The Labor of Refusal

3–5 minutes

A MetaCocoMom Guide to Tomorrow’s General Strike

We are in the “Year of the Shift.” We’ve talked about finding a spiritual home that affirms our bodies, and we’ve talked about the systemic exhaustion of our labor. But tomorrow, Friday, January 30th, we move from talk to the labor of refusal.

I am withholding my participation from the capitalist machine. No school for the JSquad. No transportation costs. No spending. No “business as usual” while our government bankrolls state-sponsored terror like ICE.

If you’ve been looking for a way to act but don’t know where to start, here is the MetaCocoMom AFROP Model for a home-based strike.

The AFROP Strike Framework

  • A – Active Brains: We aren’t “checking out”; we are checking in. Tomorrow is a day of political education. We are visiting the local library to ground ourselves in history that wasn’t taught in the suburbs.
  • F – Focused Art: The children won’t just be “drawing.” They will be creating Afrofuturist blueprints—visualizing a world where their neighbors are safe—and we are sending those “visions” directly to our representatives.
  • R – Real Experiences: We are leaning into the silence.

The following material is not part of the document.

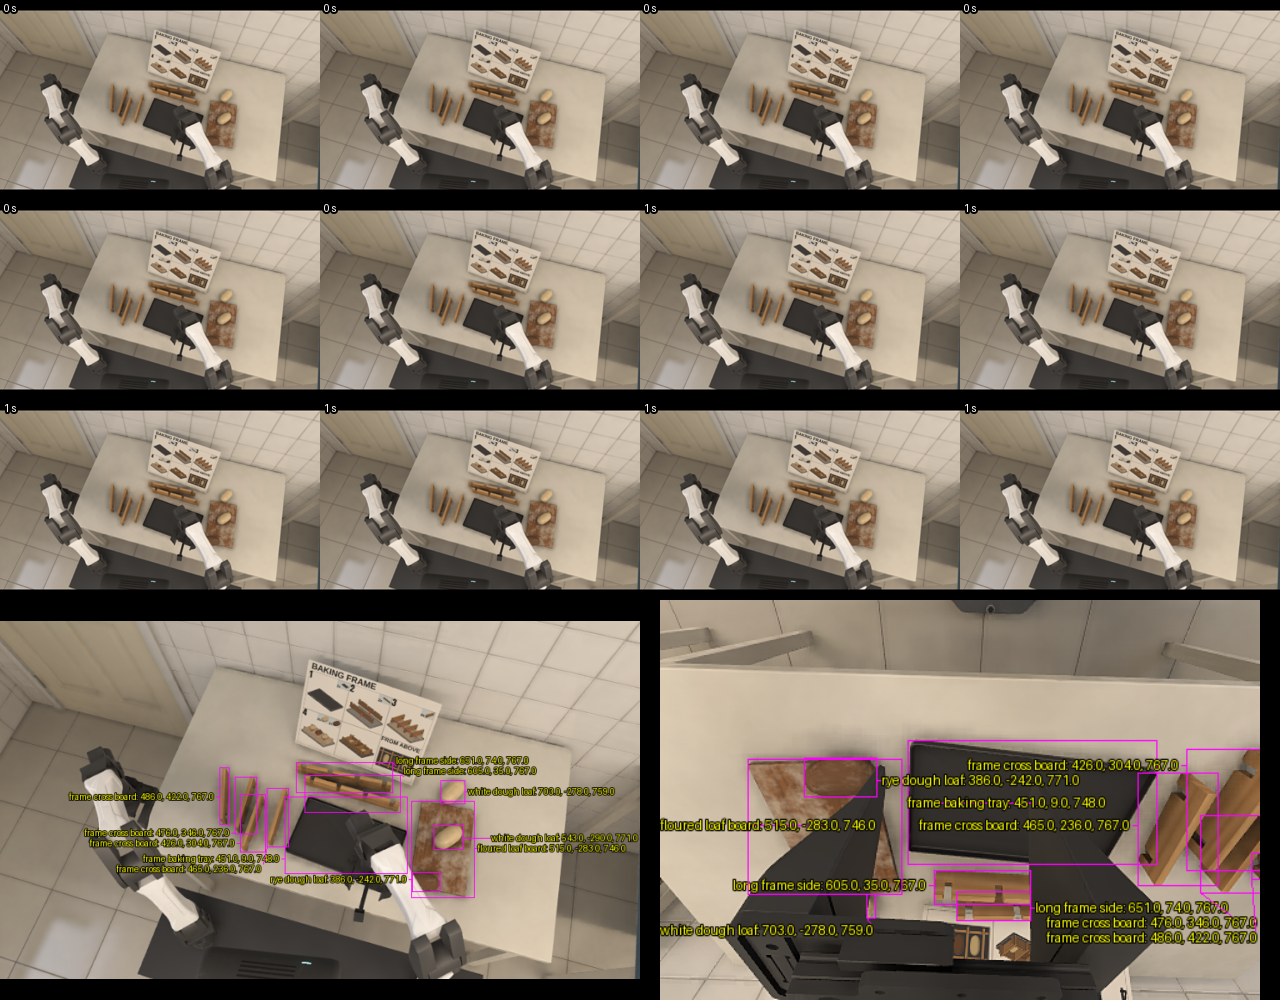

By withholding our transportation and our wallets, we experience the “Real” weight of our own economic power. When we stop, the machine feels it.
  • O – Opportunities: We are calling our “contractors” (our Reps and Senators). Every call is a logged record of our presence. This is the opportunity for my children to hear their own voices shaking the halls of power.
  • P – Practicalities: What is the cost? Zero dollars. We are redirecting the time, energy, and money we would have spent on the “machine” back into our own home and our own healing.

The Strike Day “Stay-In” Syllabus

If you are striking from home and need to focus your mind without losing your resolve, here is our family’s curated watchlist.

Note for the Moms: The first list contains adult-focused themes and language. I suggest previewing these or saving them for when the kids are in the “Active Brains” library phase.

For Mature Audiences (The Architecture of Systems):

  • 13th, John Q, Losing Isaiah, V for Vendetta, Get Out, Higher Learning, Malcolm X, Do The Right Thing, Women of Brewster Place.

For the Whole Family (The “Little Activist” Syllabus):

  • The Color of Friendship (Disney): A beautiful look at racial prejudice and the labor of building bridge-across-differences.
  • Arthur (PBS): “Arthur Takes a Stand” (Season 21, Episode 4). Arthur meets Congressman John Lewis and learns how to stage a peaceful sit-in protest.
  • Xavier Riddle and the Secret Museum (PBS): “I am Rosa Parks / I am Thurgood Marshall.” These episodes explain the mechanics of fairness and the bravery required to change a law.
  • Sesame Street (PBS): “The Power of We” Special. A fantastic tool for teaching kids how to be an “upstander” against racism and how to use their voices for the collective “we.”
  • Mister Rogers’ Neighborhood (PBS): Episode 1065. The iconic 1969 moment where Fred Rogers and Officer Clemmons (a Black police officer) share a wading pool together. It’s a masterclass in quiet, radical resistance through hospitality.
  • Daniel Tiger (PBS): “A Fair Place to Play / Miss Elaina’s Bandage.” Great for the youngest strikers (like my twins) to learn about equity and seeing everyone’s skin color as beautiful and valued.

Action: The Solidarity Chain

We overcome this with ACTION, and that action starts with solidarity. We cannot be “spiritually gentrified” out of our own power if we stand together.

Your Task Today:

  1. Read and Prep: Decide one thing you will “withhold” tomorrow.
  2. Share the Light: Share the link to this blog with one friend. Encourage them to read it and join us in whatever capacity they can.
  3. Voice It: If you must spend tomorrow, buy Black, Brown, or Immigrant. Redirect the flow of your labor to those who keep the “spirit of the place” alive.

We shall overcome this, one refusal at a time. See you on the other side of the strike.


The “Contractor” Script for Kids

When the JSquad makes their calls tomorrow, they won’t be reading a policy paper. They will be speaking from the heart. Use this script for your own little activists:

The Kid Script: “Hello, my name is [Name] and I am a kid in your neighborhood. I am staying home today because I want my neighbors to be safe. Please stop spending money on ICE and give that money to our schools instead. I want to live in a place where everyone is welcome. Thank you!”